Its hero is Eugene Gant, a version of Wolfe. The novel depicts his preadult experiences, including the death of his brother Ben (one of the most famous deaths in American fiction). In the book’s climax, Eugene is about to leave his hometown of Altamont, North Carolina (in real life, Asheville), and to embark on the continuing great adventure of his life (Wolfe’s point is that
every
life, its pain and glory, is an adventure). Eugene stands to the side of the town square and has a kind of mystical vision in which he sees himself in the equivalent of a filmic double exposure multiplied by thousands. Every version of himself at every age crisscrosses the square. To Eugene’s continuing astonishment, multiple versions of his dead brother also appear, chronicling Ben’s life in the square. Eugene rushes to him and calls him a ghost, which Ben denies. “But I saw you die,” Eugene objects. Ben replies that he isn’t dead, that he isn’t a ghost. “Then what are you?” Eugene insists, adding, “You are dead…. Or do men die?” It’s a Whitmanlike moment, followed by Ben’s asking Eugene what he expects to find by going away. Eugene’s answer is, “Myself.” He says that he hopes to find himself in the larger world. But where
is
the world? he wonders, to which Ben replies, “Nowhere….
You
are your world.” A new significance of the title now presents itself. “Look homeward” now means to look inward as well as outward, that the inside and the outside reflect on each, both leading us to the ideal otherworld from which we came.
These thoughts were on my mind when, after Matthew’s death, my wife and I started having multiple-exposure visions similar to what Eugene saw in the town square. To us, Iowa City was so synonymous with Matthew that virtually every street and principal building reminded us of him, gave us images of him. The library, the record stores, the movie theaters, the ice cream shop, the pizza parlors, the grade school down the street, the junior high a few blocks away. I can still see him coming down the steps of that school, where I picked him up to drive him to the hospital for more chemotherapy. In spirit, he peopled the area, but the memories were a bittersweet refusal to accept the after-Matt present, to deal with what was the case; so finally, in 1992, Donna and I decided that we had to move on. Iowa City had been a wonderful home for twenty-two years. We had raised a family there. We had also lost a son there. The city represented a lifetime. Now, somewhere else, we were going to attempt a new one. Look homeward, angel.

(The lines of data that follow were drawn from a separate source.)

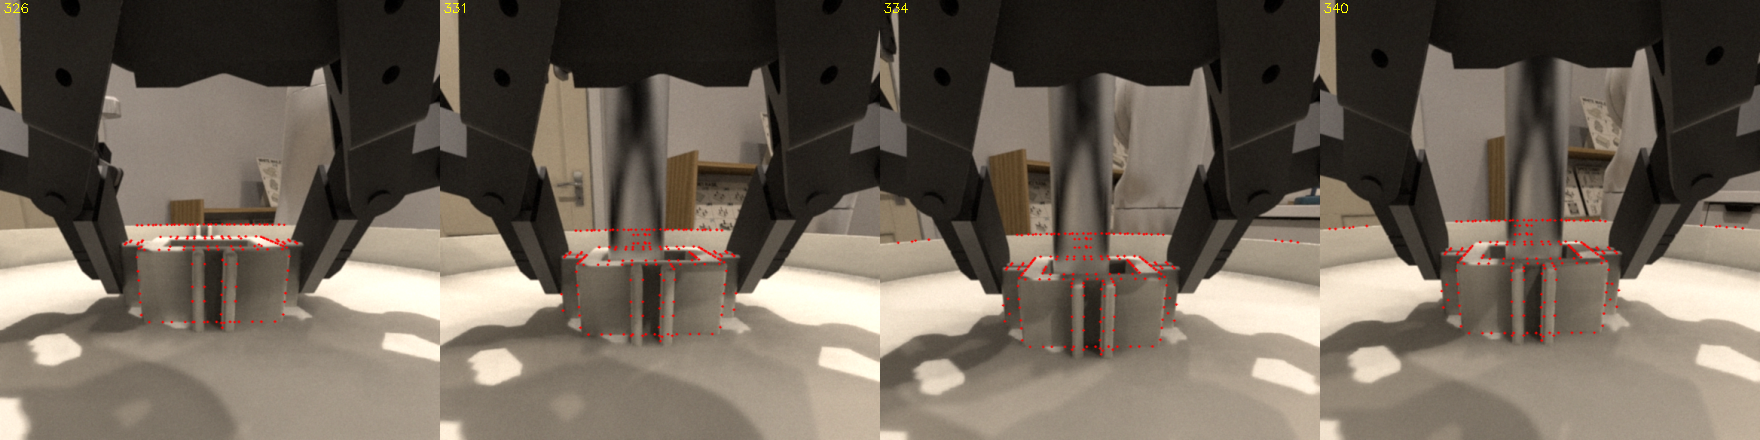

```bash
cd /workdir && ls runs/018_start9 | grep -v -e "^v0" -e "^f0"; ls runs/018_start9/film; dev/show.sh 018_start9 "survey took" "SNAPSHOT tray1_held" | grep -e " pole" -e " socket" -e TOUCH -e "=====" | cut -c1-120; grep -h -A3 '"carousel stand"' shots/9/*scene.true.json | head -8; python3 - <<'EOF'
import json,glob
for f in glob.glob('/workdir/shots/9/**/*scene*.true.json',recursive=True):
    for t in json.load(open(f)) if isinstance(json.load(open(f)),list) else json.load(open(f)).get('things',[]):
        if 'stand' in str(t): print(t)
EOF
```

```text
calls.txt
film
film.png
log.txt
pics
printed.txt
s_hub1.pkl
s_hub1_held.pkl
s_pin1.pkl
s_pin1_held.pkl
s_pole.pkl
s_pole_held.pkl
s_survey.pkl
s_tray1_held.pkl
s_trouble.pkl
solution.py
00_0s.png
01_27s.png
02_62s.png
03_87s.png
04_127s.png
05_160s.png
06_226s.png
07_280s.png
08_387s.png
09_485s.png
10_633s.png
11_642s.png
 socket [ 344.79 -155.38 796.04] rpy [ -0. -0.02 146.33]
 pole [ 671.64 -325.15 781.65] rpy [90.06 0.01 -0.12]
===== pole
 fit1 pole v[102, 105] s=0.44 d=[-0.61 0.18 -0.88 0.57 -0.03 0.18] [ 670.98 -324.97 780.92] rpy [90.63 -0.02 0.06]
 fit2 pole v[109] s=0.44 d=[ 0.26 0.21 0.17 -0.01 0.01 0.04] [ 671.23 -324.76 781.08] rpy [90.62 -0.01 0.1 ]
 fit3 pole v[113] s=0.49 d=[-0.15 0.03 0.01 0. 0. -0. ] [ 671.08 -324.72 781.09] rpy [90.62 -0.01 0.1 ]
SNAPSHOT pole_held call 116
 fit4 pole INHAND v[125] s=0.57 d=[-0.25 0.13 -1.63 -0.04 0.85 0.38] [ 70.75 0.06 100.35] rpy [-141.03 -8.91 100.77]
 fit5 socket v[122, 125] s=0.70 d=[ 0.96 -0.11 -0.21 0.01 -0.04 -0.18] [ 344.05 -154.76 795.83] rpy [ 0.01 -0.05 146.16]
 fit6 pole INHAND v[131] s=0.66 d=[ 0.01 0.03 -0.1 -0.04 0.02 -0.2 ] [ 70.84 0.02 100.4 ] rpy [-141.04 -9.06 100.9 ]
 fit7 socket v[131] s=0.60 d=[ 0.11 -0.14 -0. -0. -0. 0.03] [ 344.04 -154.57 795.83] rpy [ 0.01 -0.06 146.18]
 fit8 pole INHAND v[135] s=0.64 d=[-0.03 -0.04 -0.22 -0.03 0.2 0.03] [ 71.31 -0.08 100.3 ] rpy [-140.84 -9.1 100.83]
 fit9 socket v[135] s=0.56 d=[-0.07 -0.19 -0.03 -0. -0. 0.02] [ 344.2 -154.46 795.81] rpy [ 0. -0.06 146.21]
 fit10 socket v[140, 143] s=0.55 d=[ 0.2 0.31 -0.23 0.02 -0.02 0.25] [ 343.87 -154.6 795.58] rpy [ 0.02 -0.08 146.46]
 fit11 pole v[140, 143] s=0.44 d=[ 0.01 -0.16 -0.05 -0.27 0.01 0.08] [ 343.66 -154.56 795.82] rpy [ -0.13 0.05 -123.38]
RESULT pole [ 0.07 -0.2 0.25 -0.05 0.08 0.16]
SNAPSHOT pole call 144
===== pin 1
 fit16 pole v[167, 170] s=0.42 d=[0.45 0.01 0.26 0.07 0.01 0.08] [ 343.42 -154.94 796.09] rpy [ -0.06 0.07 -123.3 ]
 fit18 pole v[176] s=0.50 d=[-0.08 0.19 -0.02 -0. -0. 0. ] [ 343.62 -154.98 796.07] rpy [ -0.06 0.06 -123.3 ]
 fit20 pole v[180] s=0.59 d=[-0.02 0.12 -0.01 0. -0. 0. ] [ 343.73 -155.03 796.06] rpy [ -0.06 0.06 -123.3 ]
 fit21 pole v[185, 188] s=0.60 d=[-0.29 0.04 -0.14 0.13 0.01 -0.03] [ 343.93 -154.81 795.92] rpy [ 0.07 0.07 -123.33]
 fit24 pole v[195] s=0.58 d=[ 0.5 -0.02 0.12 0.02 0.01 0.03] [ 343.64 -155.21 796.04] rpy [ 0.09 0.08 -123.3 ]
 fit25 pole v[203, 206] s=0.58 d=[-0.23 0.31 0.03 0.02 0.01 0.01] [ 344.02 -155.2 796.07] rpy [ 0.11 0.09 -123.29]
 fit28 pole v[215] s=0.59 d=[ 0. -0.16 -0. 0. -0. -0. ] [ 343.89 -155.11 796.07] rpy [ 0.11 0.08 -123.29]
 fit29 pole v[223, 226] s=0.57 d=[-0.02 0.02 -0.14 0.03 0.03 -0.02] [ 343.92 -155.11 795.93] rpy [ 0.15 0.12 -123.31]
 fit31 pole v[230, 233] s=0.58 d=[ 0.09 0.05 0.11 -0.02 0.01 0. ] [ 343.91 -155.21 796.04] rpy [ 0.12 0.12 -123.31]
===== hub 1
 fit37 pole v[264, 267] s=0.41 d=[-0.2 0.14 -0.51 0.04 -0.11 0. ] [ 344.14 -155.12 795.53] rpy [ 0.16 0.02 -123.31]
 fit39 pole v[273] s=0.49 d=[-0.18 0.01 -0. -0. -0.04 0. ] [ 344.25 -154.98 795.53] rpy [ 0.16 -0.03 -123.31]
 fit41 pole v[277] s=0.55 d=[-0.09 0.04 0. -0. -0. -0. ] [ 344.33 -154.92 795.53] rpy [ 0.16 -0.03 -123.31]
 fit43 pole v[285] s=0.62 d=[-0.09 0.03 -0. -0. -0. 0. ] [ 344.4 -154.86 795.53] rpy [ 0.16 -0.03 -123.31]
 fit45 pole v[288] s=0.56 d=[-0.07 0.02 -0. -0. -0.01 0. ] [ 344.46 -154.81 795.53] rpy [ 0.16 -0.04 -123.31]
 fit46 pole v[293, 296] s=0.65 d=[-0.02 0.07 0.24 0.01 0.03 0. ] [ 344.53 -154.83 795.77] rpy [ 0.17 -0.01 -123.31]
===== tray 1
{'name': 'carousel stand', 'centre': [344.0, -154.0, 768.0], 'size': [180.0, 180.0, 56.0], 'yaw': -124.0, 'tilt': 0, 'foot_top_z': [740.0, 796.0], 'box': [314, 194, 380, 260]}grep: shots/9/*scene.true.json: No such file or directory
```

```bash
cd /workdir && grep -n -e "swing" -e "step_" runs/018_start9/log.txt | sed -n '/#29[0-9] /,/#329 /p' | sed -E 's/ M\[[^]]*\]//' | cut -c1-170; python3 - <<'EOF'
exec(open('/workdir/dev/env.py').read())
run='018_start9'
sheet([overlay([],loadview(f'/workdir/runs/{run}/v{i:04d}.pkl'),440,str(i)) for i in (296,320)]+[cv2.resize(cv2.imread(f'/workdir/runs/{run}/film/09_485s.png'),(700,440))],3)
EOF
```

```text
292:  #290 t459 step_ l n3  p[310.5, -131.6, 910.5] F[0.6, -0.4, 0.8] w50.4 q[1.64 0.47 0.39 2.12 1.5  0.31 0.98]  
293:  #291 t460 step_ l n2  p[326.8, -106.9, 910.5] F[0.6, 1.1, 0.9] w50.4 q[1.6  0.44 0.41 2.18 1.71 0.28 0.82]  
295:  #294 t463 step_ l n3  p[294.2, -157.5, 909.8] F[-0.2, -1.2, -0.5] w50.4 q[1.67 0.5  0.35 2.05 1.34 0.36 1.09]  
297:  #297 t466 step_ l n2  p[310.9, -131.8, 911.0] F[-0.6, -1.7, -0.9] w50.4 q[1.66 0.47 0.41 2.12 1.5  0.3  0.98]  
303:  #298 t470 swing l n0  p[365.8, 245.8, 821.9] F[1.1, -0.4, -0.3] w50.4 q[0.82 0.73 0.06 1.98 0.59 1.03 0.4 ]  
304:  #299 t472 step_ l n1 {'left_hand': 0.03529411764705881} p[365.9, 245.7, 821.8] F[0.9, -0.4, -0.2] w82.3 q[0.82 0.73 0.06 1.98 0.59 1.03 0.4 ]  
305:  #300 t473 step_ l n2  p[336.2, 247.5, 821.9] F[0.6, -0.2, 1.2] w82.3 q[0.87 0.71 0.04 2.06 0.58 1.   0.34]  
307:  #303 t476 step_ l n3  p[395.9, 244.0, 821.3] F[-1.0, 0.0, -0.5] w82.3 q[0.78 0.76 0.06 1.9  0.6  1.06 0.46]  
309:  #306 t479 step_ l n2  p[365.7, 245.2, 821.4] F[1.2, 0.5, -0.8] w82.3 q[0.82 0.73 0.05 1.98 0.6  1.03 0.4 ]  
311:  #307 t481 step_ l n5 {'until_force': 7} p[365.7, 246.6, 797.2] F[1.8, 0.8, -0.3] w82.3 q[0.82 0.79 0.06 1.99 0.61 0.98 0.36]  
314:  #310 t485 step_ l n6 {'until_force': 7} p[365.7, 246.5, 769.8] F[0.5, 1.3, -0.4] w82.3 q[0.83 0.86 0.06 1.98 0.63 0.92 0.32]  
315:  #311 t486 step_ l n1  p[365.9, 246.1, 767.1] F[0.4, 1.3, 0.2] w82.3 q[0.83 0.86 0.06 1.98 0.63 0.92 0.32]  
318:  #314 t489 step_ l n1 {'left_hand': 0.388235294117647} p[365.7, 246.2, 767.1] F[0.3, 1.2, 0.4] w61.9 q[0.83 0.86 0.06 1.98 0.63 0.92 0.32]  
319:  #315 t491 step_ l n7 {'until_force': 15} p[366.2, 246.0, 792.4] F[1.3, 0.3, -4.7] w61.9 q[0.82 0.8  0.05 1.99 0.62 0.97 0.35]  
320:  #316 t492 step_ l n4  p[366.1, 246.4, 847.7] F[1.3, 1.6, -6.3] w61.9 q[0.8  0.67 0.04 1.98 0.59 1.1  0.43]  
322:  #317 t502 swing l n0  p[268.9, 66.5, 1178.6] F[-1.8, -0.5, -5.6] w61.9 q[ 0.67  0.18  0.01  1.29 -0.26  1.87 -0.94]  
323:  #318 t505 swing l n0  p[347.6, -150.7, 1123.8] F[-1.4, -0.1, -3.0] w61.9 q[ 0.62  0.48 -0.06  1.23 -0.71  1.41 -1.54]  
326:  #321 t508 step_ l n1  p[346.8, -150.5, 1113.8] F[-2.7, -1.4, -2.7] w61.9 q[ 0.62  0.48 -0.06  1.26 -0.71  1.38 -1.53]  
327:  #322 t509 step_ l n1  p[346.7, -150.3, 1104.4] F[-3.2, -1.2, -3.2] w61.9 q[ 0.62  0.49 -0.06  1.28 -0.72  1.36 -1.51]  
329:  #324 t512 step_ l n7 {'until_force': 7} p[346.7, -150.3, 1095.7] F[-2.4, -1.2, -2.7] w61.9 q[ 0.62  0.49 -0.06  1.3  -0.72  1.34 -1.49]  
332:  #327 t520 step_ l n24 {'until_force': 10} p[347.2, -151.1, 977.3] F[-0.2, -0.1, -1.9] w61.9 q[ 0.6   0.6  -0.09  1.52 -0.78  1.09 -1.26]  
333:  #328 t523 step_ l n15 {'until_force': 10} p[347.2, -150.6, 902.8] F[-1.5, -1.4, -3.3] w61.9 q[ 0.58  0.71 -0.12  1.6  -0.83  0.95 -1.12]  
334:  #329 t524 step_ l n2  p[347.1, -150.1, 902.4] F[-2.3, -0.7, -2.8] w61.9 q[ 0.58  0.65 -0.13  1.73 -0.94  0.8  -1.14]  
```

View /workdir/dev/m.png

But where to go? One thing was certain—the landscape would have to be different from the lush rolling hills of Iowa. Ocean or mountains were obvious alternatives. By chance, we watched a PBS show called
This Old House
, which depicted the distinctive adobe pueblo architecture of Santa Fe, New Mexico. I later wrote about this moment in a novel,
Extreme Denial
(an appropriate title, given my former psychological state). The flat-roofed, sprawling houses with their thick walls, deeply recessed windows, and rounded corners were so unusual that we felt we were looking at buildings in another country. Their clay-colored stucco blended wonderfully with the orange, red, and yellow of their high-desert surroundings. Mountain foothills were covered with junipers and piñon trees. The mountains themselves were rich with aspen.